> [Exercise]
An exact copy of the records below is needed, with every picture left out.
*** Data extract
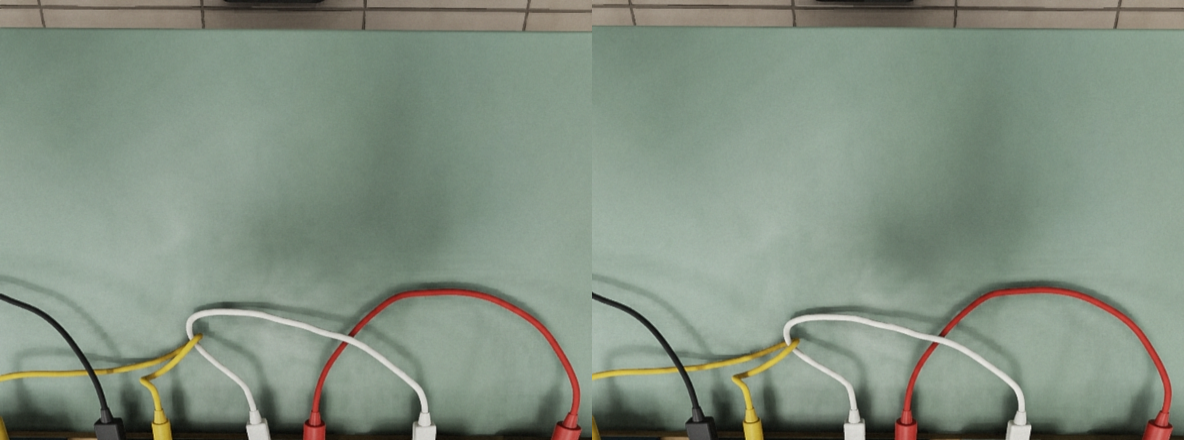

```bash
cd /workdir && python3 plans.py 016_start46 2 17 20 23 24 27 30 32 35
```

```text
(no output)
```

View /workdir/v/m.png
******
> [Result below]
```bash
cd /workdir && python3 plans.py 016_start46 2 17 20 23 24 27 30 32 35
```

```text
(no output)
```

View /workdir/v/m.png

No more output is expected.